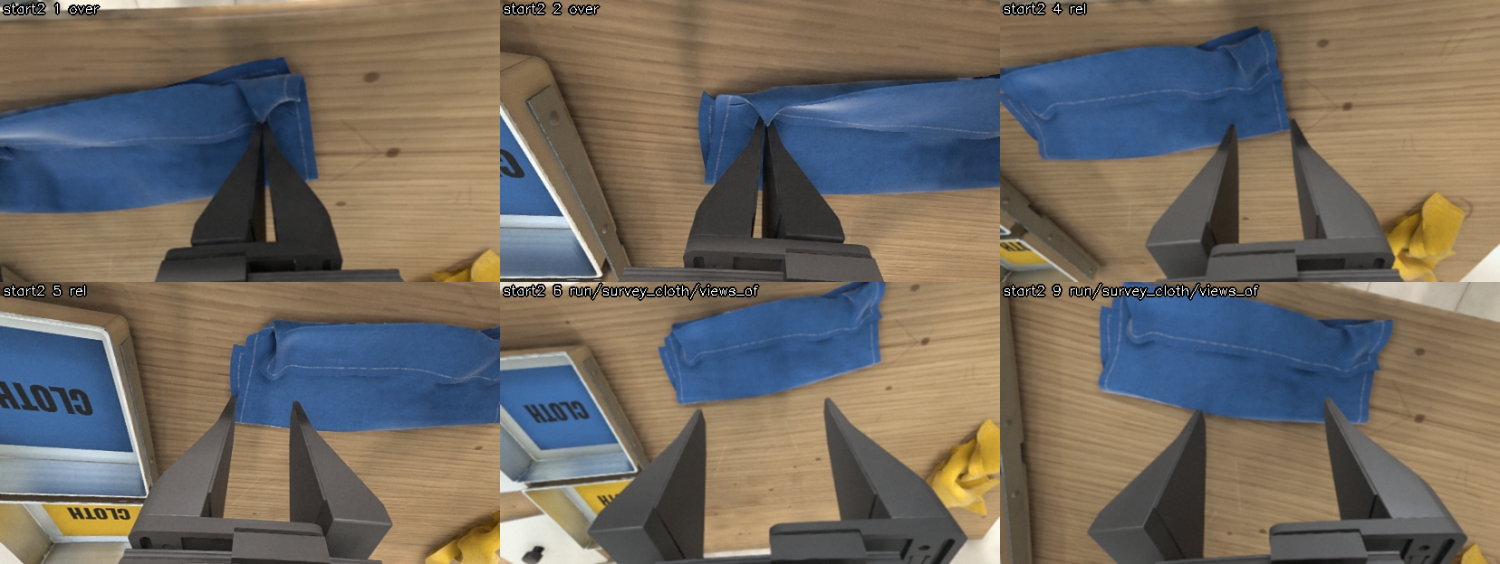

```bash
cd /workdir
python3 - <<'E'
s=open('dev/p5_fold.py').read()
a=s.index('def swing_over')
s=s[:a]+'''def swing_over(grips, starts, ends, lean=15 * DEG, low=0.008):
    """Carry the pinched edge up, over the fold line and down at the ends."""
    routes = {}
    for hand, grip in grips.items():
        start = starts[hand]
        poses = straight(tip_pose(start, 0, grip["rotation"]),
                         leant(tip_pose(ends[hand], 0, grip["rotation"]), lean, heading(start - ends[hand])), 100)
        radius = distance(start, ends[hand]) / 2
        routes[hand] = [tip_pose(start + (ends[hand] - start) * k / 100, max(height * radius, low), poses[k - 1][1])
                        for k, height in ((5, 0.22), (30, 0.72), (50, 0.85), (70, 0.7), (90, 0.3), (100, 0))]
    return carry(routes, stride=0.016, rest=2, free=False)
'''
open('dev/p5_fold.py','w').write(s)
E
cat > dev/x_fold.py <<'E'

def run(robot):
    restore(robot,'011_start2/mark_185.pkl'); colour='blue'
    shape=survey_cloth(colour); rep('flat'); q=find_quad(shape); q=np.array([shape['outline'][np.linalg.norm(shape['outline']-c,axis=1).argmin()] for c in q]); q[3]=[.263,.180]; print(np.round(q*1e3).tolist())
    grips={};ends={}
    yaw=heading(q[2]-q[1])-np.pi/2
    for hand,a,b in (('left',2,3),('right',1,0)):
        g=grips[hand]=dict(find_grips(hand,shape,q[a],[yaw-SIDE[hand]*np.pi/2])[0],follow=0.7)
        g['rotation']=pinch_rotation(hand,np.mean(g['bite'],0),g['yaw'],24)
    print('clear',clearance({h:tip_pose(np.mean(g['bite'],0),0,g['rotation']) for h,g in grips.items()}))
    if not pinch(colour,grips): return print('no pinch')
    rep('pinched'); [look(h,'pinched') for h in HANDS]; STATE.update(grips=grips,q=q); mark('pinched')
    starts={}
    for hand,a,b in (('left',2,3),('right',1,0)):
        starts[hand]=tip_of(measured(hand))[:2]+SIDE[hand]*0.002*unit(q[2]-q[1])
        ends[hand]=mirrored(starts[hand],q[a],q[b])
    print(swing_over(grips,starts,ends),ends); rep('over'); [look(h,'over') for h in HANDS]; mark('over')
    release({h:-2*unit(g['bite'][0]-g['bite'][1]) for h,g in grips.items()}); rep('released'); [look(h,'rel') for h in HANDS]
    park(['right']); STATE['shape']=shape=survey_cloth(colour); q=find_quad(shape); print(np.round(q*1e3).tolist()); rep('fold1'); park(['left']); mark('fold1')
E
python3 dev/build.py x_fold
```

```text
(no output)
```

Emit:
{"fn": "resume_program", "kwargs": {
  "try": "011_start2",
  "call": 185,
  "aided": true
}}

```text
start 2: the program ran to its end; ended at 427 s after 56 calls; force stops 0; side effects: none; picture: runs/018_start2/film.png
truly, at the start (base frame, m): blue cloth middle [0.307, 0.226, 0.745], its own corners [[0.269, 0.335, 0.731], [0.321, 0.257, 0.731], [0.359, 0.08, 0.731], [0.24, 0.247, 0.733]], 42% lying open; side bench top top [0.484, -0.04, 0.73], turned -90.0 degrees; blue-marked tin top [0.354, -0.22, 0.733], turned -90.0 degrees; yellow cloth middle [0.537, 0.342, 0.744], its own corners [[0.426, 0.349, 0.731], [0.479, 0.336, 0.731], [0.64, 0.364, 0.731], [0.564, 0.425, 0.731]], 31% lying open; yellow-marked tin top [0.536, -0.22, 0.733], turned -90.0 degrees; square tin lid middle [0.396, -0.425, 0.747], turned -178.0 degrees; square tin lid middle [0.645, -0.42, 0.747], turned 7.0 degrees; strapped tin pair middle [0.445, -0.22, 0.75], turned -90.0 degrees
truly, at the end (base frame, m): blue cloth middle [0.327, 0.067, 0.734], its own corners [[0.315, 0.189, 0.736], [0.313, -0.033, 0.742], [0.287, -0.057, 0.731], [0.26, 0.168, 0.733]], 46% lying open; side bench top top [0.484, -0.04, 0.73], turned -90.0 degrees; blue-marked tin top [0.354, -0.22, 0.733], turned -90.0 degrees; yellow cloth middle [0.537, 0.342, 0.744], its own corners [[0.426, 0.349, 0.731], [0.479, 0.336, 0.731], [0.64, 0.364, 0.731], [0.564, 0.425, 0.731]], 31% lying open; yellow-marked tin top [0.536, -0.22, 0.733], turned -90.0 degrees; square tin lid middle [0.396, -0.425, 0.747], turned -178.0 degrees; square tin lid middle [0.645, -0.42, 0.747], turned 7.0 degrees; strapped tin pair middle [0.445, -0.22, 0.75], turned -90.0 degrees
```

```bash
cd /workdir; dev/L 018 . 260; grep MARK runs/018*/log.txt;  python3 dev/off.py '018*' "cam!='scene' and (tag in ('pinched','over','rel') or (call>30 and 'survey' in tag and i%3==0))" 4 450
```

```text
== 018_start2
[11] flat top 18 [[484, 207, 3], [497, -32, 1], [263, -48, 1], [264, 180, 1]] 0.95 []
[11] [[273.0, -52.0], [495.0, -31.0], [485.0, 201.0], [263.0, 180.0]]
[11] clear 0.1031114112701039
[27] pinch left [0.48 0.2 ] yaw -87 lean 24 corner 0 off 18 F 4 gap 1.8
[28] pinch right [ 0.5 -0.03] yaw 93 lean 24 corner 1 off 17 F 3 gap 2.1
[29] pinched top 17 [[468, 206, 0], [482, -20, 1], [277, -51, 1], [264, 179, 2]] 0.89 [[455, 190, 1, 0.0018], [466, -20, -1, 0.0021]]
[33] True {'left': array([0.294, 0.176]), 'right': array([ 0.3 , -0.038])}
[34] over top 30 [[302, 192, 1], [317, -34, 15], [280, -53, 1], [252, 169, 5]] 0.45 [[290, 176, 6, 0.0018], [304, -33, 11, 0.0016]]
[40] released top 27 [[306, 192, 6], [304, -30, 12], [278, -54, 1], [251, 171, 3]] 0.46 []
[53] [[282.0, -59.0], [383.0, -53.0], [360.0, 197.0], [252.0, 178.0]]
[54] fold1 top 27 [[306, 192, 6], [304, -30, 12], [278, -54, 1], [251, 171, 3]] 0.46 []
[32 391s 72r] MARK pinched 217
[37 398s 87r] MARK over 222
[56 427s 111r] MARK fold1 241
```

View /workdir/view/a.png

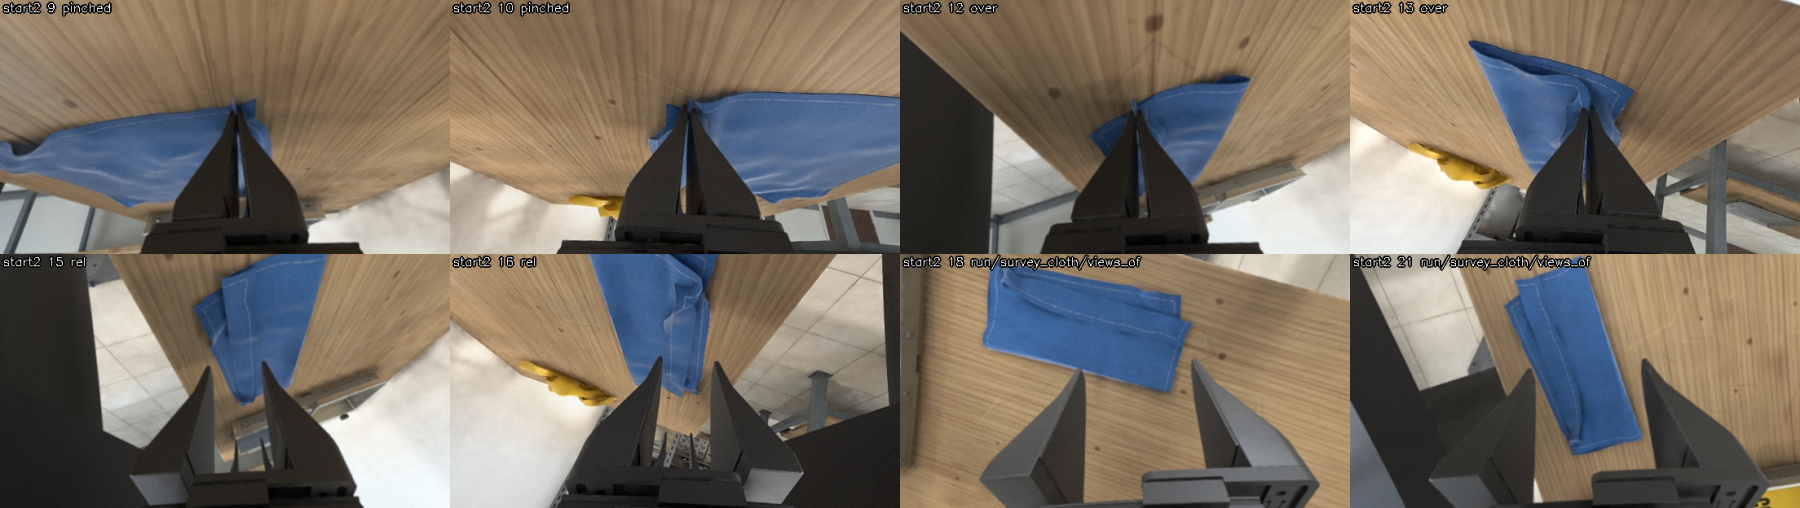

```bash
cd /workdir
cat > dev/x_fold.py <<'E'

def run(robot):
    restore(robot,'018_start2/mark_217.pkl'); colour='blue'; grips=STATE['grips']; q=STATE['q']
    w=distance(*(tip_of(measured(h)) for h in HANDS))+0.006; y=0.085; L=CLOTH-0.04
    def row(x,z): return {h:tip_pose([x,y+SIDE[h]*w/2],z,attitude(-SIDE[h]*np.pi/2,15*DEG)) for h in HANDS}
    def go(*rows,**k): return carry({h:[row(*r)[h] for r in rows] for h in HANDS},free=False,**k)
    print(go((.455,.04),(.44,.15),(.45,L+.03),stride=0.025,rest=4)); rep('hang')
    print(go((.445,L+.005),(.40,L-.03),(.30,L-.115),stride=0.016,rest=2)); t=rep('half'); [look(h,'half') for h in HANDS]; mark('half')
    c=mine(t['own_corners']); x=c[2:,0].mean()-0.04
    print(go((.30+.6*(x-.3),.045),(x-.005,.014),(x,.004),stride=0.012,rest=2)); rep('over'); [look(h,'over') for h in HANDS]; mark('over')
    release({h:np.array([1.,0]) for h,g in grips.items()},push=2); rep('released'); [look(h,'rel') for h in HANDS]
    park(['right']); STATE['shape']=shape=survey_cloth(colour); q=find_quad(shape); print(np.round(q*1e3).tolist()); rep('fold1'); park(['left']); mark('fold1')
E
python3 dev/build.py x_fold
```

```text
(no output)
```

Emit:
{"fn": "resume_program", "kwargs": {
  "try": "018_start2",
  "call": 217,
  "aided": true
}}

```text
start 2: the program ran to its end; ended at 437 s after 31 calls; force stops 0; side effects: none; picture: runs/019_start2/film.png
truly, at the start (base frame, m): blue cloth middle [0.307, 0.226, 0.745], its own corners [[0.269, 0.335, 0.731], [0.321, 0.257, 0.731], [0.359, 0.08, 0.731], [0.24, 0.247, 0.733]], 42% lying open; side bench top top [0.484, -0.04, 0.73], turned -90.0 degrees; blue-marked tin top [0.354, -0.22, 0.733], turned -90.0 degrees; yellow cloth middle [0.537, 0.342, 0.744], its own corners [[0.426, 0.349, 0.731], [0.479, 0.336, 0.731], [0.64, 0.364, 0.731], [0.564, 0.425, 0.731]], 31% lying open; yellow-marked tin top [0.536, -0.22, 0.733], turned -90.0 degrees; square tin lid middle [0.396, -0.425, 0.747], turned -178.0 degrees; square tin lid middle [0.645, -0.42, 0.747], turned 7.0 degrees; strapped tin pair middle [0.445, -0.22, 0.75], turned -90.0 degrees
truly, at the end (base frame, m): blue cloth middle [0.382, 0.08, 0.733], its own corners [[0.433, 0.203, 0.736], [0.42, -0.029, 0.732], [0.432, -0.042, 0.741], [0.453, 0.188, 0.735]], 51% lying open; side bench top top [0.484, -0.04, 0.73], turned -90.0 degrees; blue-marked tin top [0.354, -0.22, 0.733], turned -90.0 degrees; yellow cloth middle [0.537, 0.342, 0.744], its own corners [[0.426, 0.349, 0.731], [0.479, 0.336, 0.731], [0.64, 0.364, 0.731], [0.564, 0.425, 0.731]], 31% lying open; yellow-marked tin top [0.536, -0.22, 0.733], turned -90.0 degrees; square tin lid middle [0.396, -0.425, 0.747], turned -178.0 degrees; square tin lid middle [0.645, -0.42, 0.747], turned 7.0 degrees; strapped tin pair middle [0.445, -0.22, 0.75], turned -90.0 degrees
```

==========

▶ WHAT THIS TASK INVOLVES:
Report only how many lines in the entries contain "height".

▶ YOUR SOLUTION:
2